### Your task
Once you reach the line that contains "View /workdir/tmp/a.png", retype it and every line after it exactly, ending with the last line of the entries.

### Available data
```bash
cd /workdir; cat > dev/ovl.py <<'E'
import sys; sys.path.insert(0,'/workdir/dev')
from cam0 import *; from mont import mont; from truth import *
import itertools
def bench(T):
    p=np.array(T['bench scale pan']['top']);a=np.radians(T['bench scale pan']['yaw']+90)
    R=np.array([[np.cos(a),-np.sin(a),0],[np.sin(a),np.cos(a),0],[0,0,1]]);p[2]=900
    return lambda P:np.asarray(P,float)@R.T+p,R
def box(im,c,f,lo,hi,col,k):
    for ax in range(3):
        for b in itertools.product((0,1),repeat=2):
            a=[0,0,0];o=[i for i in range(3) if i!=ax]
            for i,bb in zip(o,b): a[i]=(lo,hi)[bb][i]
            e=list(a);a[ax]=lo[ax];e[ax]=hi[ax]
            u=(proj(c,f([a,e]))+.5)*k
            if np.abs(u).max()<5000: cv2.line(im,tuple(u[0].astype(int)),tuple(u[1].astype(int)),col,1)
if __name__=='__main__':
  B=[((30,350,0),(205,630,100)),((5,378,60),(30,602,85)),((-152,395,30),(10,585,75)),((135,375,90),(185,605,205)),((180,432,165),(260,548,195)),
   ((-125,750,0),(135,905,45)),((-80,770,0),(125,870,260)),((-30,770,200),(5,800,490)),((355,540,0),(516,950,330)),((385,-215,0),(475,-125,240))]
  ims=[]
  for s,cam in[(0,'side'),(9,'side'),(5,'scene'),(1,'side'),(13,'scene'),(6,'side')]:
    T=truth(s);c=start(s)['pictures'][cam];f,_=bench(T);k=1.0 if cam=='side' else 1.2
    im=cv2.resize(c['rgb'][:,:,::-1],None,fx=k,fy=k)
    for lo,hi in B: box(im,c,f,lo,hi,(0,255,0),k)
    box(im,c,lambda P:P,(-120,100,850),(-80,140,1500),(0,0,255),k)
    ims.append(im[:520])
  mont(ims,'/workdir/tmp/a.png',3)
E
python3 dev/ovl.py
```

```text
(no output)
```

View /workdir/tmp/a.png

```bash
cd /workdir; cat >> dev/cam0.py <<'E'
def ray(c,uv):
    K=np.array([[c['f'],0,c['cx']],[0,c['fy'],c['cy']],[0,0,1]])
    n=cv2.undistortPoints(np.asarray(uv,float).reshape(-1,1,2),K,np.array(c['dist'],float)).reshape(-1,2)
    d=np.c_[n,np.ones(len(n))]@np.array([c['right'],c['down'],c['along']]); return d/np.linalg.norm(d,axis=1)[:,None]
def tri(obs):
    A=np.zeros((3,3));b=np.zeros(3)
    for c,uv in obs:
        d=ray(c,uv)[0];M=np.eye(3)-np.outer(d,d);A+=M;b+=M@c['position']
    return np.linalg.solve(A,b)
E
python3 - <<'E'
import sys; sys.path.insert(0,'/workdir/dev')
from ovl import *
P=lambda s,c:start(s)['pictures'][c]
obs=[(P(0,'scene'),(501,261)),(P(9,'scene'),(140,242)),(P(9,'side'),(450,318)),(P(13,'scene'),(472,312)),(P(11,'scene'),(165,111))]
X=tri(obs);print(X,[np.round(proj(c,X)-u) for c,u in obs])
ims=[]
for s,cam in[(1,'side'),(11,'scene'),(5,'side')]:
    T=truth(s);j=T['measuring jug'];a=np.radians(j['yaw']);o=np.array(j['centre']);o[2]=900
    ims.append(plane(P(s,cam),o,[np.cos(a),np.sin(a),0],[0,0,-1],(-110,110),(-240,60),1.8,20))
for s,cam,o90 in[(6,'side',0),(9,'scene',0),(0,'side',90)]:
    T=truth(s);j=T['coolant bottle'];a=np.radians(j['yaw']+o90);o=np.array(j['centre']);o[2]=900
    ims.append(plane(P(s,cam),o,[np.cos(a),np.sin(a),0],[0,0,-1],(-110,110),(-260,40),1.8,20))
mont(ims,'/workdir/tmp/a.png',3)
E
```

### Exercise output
View /workdir/tmp/a.png

```bash
cd /workdir; cat >> dev/cam0.py <<'E'
def ray(c,uv):
    K=np.array([[c['f'],0,c['cx']],[0,c['fy'],c['cy']],[0,0,1]])
    n=cv2.undistortPoints(np.asarray(uv,float).reshape(-1,1,2),K,np.array(c['dist'],float)).reshape(-1,2)
    d=np.c_[n,np.ones(len(n))]@np.array([c['right'],c['down'],c['along']]); return d/np.linalg.norm(d,axis=1)[:,None]
def tri(obs):
    A=np.zeros((3,3));b=np.zeros(3)
    for c,uv in obs:
        d=ray(c,uv)[0];M=np.eye(3)-np.outer(d,d);A+=M;b+=M@c['position']
    return np.linalg.solve(A,b)
E
python3 - <<'E'
import sys; sys.path.insert(0,'/workdir/dev')
from ovl import *
P=lambda s,c:start(s)['pictures'][c]
obs=[(P(0,'scene'),(501,261)),(P(9,'scene'),(140,242)),(P(9,'side'),(450,318)),(P(13,'scene'),(472,312)),(P(11,'scene'),(165,111))]
X=tri(obs);print(X,[np.round(proj(c,X)-u) for c,u in obs])
ims=[]
for s,cam in[(1,'side'),(11,'scene'),(5,'side')]:
    T=truth(s);j=T['measuring jug'];a=np.radians(j['yaw']);o=np.array(j['centre']);o[2]=900
    ims.append(plane(P(s,cam),o,[np.cos(a),np.sin(a),0],[0,0,-1],(-110,110),(-240,60),1.8,20))
for s,cam,o90 in[(6,'side',0),(9,'scene',0),(0,'side',90)]:
    T=truth(s);j=T['coolant bottle'];a=np.radians(j['yaw']+o90);o=np.array(j['centre']);o[2]=900
    ims.append(plane(P(s,cam),o,[np.cos(a),np.sin(a),0],[0,0,-1],(-110,110),(-260,40),1.8,20))
mont(ims,'/workdir/tmp/a.png',3)
E
```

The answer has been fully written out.